令和7年夏の挨拶
ご存じのようにお盆はご先祖や大切な方が近くに感じられる季節として、日本では古くから大切にされてきました。
お盆の季節になればお墓参りや納骨堂のお参り、また自宅や本堂でのお盆参りなどをして手を合わせ大切な方を偲びます。
大切な方を失って、どのように受け止めたらよいか。これは人類がずっと抱えてきた大きな問いです。

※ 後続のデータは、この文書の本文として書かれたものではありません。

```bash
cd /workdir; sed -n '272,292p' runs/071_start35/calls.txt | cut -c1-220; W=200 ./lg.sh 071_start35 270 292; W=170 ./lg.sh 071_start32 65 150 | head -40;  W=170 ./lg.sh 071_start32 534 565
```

先人はお盆などに手を合わせることを通して、大切な方との別れを受け止め直してきたのでしょうね。
「願土にいたればすみやかに
無上涅槃を証してぞ
すなはち大悲をおこすなり
これを回向となづけたり」
この世でのいのち尽きても、仏さまのお浄土という安らかなところに往かせていただく。そして仏さまとなって、今度は縁のある人々を見守っていく。
浄土真宗の宗祖である親鸞聖人が読まれた和讃には、そのような内容が記されています。
大切な方とただ別れていったのではなく、死が死で終わるのでもない。
大切な方がお浄土に往き生まれ、仏さまとなって見守ってくださっている。
私たちは大切な方を近くに感じたり、見守られていると受け止めていくところに心が安らぎ温かくなります。
お盆だけに限らずしっかりお念仏いただいて、倶会一処を願って仏縁を大切にしていきましょう。